Unincorporated community in Pennsylvania, US

Riceville is a census-designated place in Crawford County, Pennsylvania, United States. The population was 68 at the 2010 census.

==Geography==
Riceville is located in northeastern Crawford County at (41.776636, -79.800740), in southeastern Bloomfield Township. It is on the southern side of Oil Creek, a tributary of the Allegheny River. Pennsylvania Route 77 passes through the community, leading northeast 1 mi to Pennsylvania Route 8 and 7.5 mi to Spartansburg, and southwest 20 mi to Meadville, the Crawford County seat.

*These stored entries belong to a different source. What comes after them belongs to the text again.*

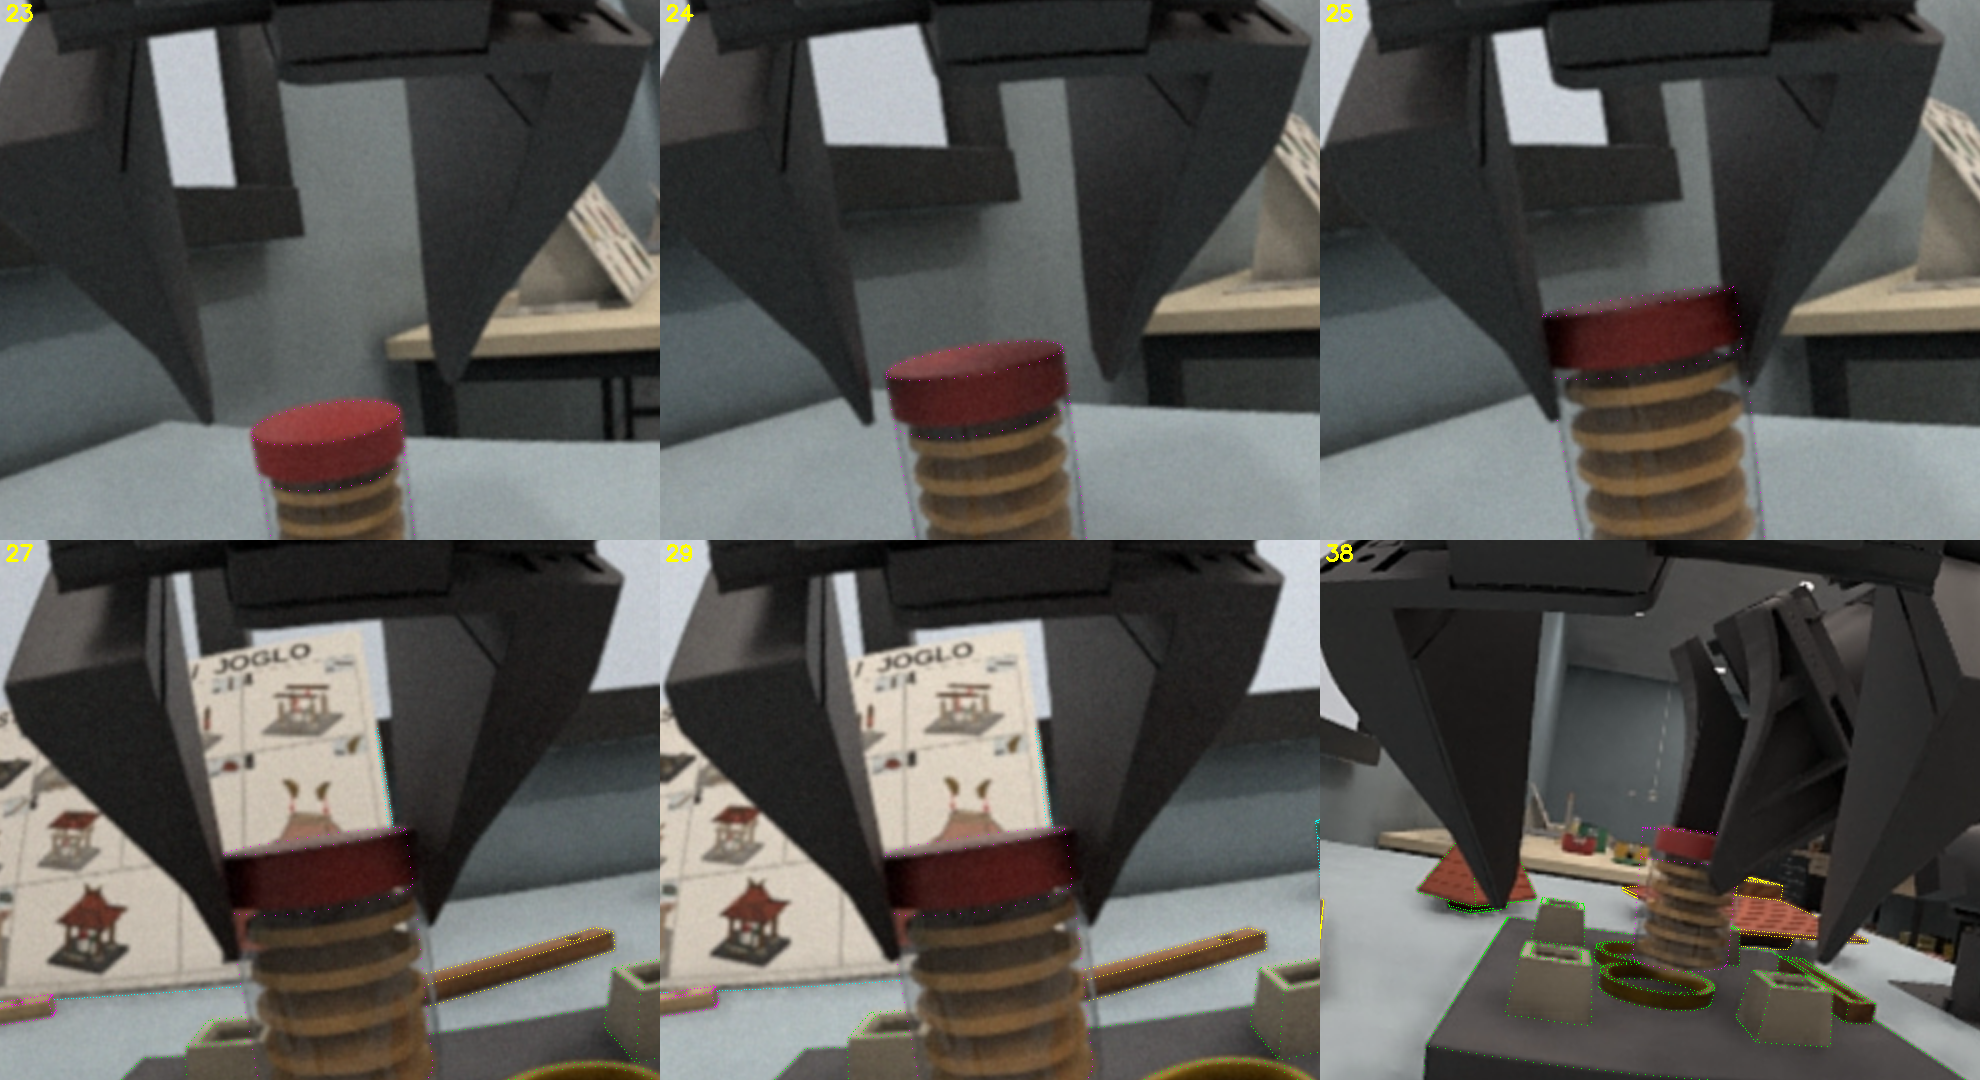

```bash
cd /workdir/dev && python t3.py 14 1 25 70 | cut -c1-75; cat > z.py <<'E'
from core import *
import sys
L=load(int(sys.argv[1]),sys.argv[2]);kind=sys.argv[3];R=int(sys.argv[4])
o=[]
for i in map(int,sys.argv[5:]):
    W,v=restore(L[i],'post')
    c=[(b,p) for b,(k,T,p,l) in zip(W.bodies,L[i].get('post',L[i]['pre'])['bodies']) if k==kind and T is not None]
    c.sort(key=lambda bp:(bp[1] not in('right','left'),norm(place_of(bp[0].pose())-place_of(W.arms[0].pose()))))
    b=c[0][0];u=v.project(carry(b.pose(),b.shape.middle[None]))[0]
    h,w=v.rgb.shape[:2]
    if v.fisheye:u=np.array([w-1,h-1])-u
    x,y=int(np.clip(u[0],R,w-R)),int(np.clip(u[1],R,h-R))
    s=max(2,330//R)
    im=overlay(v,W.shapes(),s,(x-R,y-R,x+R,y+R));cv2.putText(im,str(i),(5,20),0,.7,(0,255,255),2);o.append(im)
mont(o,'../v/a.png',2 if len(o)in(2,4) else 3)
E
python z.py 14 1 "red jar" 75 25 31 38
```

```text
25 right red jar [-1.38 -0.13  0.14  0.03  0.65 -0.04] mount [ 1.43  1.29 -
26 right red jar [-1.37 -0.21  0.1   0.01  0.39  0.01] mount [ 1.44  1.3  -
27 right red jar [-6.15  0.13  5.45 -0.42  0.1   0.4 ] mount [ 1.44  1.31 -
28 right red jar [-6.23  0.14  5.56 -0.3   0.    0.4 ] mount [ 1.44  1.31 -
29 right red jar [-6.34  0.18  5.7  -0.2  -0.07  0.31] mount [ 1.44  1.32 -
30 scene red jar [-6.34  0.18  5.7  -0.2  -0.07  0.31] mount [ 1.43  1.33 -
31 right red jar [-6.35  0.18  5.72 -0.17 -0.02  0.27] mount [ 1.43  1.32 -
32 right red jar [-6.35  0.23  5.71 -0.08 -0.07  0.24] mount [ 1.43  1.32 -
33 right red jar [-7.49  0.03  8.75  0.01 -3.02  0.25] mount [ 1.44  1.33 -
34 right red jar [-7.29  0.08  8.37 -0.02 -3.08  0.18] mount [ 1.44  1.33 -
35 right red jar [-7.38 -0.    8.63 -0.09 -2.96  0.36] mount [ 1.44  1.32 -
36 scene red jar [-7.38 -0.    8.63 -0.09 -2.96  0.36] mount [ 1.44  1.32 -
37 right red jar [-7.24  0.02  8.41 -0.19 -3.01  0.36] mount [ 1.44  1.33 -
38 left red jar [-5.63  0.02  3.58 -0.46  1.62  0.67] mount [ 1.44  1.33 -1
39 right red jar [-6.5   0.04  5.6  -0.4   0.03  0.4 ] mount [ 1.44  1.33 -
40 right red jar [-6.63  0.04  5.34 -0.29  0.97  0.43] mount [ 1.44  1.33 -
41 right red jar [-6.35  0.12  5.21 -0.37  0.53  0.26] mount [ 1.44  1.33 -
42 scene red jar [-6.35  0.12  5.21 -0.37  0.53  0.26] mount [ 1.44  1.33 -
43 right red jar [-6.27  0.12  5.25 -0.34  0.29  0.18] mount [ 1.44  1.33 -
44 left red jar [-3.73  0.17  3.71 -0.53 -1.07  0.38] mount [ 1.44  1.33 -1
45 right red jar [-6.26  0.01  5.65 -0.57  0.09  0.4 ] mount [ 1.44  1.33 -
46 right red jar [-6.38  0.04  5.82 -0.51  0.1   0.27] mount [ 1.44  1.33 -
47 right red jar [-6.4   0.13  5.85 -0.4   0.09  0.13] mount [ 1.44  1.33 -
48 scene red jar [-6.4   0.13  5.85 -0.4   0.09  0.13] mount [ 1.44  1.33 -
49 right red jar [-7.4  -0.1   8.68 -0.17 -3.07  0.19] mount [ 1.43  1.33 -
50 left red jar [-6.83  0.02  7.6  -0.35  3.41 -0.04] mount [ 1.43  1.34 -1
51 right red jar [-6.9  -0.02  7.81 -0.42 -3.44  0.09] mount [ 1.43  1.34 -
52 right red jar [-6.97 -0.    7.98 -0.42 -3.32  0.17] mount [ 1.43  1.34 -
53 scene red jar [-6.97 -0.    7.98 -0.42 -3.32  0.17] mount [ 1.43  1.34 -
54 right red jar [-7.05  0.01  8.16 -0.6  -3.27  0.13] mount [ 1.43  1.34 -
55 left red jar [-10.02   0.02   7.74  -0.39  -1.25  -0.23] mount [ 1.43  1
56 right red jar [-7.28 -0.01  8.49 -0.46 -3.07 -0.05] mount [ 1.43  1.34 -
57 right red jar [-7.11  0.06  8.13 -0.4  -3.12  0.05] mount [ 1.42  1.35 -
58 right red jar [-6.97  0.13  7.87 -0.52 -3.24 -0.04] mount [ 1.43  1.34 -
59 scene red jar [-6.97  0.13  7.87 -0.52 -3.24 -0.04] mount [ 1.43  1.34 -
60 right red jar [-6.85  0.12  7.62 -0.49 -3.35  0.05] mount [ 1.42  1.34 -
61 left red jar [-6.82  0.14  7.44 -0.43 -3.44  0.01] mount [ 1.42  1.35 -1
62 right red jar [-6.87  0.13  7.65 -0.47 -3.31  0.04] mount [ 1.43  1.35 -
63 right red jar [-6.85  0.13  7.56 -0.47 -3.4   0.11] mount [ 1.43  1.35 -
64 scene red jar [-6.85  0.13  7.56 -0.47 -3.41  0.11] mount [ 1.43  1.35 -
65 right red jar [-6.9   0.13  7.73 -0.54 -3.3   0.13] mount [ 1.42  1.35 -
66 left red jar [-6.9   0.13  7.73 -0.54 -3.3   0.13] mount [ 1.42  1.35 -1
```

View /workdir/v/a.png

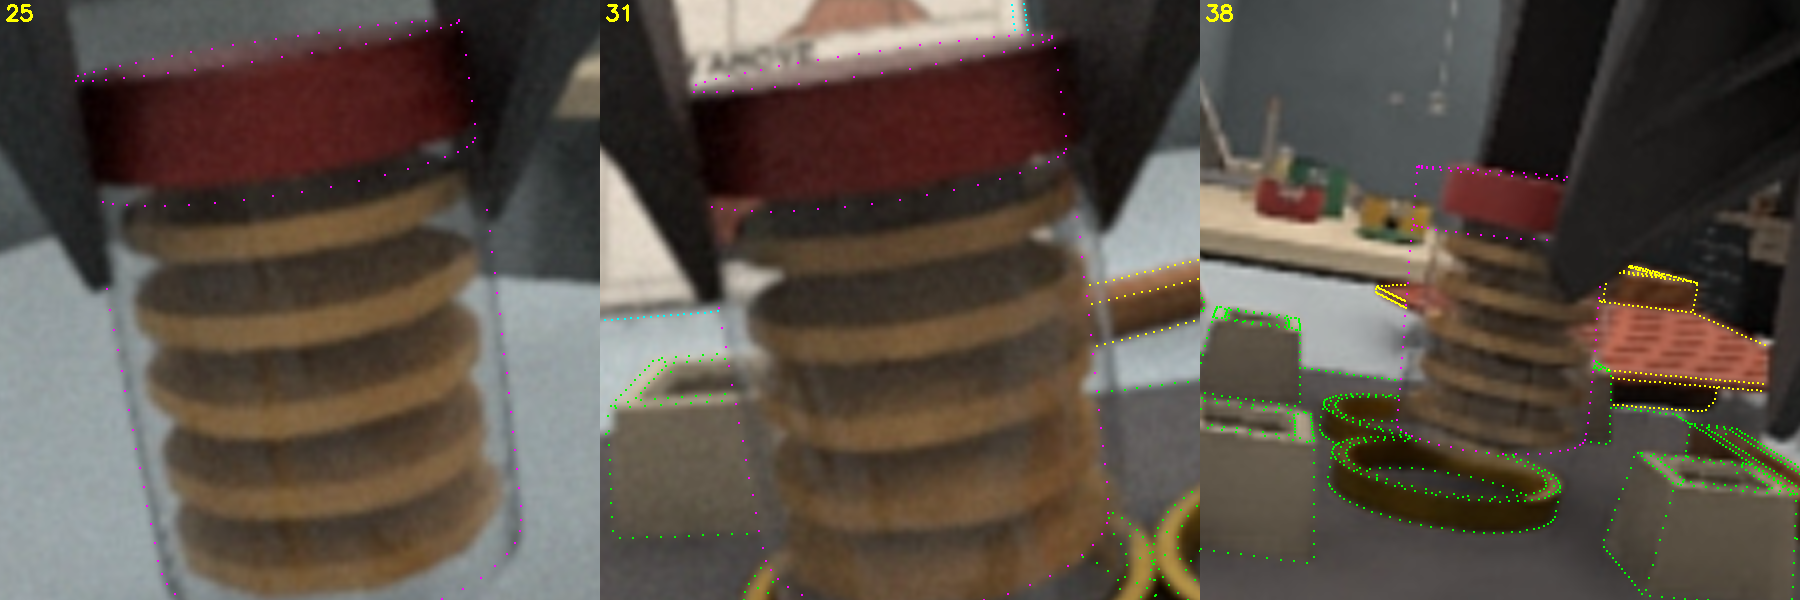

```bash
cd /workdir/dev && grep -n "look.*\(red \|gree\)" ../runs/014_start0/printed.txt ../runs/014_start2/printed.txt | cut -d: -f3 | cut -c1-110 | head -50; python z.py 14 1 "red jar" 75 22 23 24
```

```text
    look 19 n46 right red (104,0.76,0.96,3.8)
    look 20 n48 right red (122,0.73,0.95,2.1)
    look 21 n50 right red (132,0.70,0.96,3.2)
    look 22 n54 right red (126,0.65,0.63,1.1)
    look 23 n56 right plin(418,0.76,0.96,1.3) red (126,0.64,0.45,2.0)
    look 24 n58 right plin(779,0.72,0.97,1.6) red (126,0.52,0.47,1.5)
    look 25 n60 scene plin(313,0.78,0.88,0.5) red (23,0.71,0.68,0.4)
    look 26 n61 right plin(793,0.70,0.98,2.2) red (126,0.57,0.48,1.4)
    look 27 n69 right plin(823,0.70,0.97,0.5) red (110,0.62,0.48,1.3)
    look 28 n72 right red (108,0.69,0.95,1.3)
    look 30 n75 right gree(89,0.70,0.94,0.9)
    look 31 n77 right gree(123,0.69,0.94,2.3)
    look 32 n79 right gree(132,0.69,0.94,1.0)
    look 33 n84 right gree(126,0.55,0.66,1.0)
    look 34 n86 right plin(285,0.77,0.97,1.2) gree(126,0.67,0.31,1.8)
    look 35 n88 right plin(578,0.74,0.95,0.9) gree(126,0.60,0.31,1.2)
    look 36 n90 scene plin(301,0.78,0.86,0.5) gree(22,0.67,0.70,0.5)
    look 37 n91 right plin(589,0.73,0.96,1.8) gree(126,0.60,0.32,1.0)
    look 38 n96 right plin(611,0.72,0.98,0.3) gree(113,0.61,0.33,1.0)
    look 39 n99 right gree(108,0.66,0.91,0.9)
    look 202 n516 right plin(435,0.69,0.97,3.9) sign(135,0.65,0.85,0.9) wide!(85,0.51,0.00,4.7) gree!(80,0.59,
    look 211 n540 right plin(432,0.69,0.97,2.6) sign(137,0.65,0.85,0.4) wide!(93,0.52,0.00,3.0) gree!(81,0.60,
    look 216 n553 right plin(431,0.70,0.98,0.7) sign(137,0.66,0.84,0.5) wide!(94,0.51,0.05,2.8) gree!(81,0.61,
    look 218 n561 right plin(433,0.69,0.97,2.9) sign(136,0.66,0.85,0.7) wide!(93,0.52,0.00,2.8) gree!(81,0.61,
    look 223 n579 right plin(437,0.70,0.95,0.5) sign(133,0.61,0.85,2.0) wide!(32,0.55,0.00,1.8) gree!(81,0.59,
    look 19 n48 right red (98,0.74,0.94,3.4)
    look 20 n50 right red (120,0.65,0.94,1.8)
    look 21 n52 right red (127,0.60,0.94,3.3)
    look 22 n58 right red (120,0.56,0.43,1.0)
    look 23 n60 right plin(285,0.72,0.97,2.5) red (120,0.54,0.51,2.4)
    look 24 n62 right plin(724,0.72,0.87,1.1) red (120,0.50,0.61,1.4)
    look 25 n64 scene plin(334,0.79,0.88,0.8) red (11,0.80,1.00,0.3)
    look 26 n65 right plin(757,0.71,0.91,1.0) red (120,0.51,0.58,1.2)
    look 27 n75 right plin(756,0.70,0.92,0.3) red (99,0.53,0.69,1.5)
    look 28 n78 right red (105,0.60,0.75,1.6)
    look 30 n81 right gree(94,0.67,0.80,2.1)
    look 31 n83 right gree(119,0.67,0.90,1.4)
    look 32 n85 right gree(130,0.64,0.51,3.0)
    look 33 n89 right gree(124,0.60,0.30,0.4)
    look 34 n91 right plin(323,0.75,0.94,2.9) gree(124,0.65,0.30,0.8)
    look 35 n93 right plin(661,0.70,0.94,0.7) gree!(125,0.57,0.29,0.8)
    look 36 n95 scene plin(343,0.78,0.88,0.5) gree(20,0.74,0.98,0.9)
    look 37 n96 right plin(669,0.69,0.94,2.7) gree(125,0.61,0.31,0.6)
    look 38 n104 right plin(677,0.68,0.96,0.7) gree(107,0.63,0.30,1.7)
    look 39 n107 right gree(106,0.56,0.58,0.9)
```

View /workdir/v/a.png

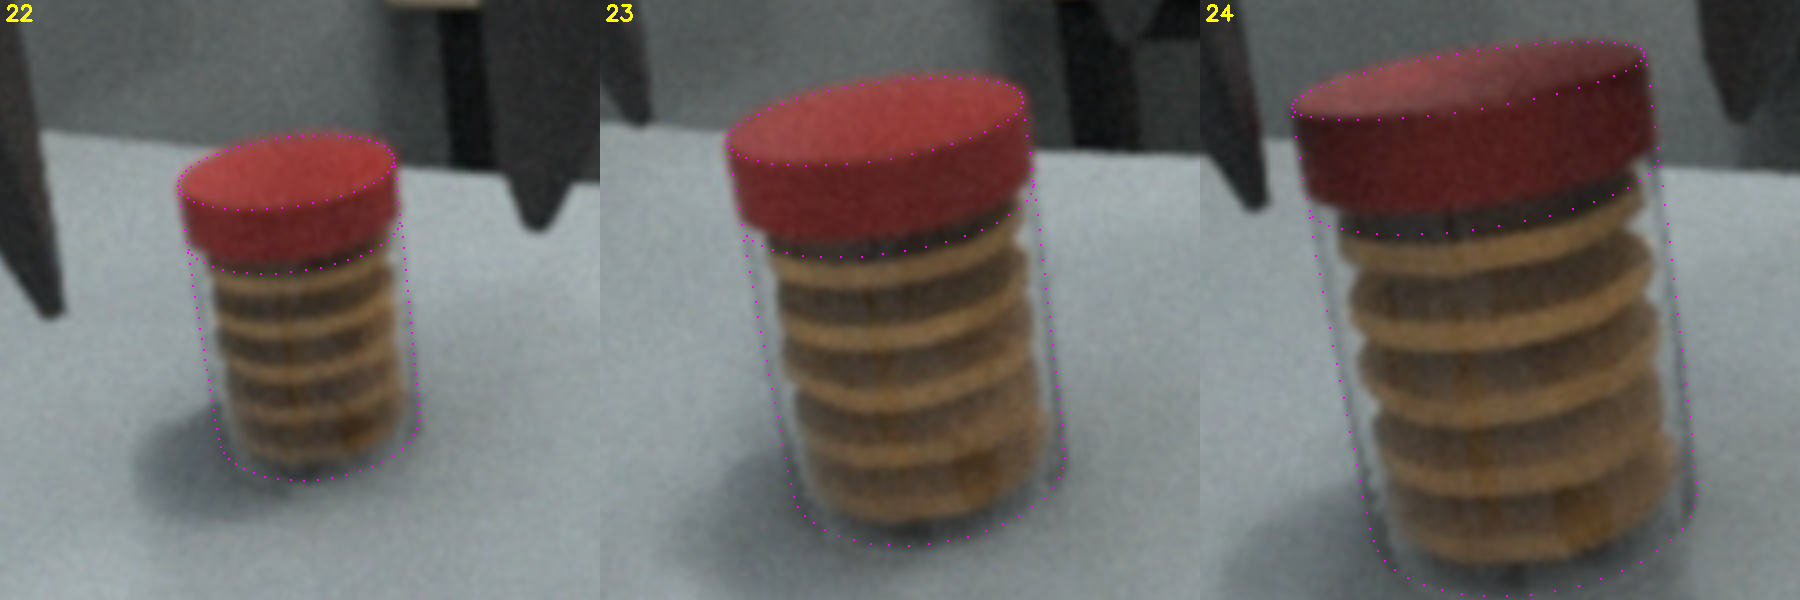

According to the United States Census Bureau, the CDP has a total area of 1.1 km2, all land.

==Demographics==

At the 2000 census, there were 82 people, 29 households, and 24 families in the CDP. The population density was 192.7 PD/sqmi. There were 32 housing units at an average density of 75.2 /sqmi. The racial makeup of the CDP was 100.00% White.
There were 29 households, 44.8% had children under the age of 18 living with them, 58.6% were married couples living together, 13.8% had a female householder with no husband present, and 17.2% were non-families. 17.2% of households were made up of individuals, and 10.3% were one person aged 65 or older. The average household size was 2.83 and the average family size was 3.04.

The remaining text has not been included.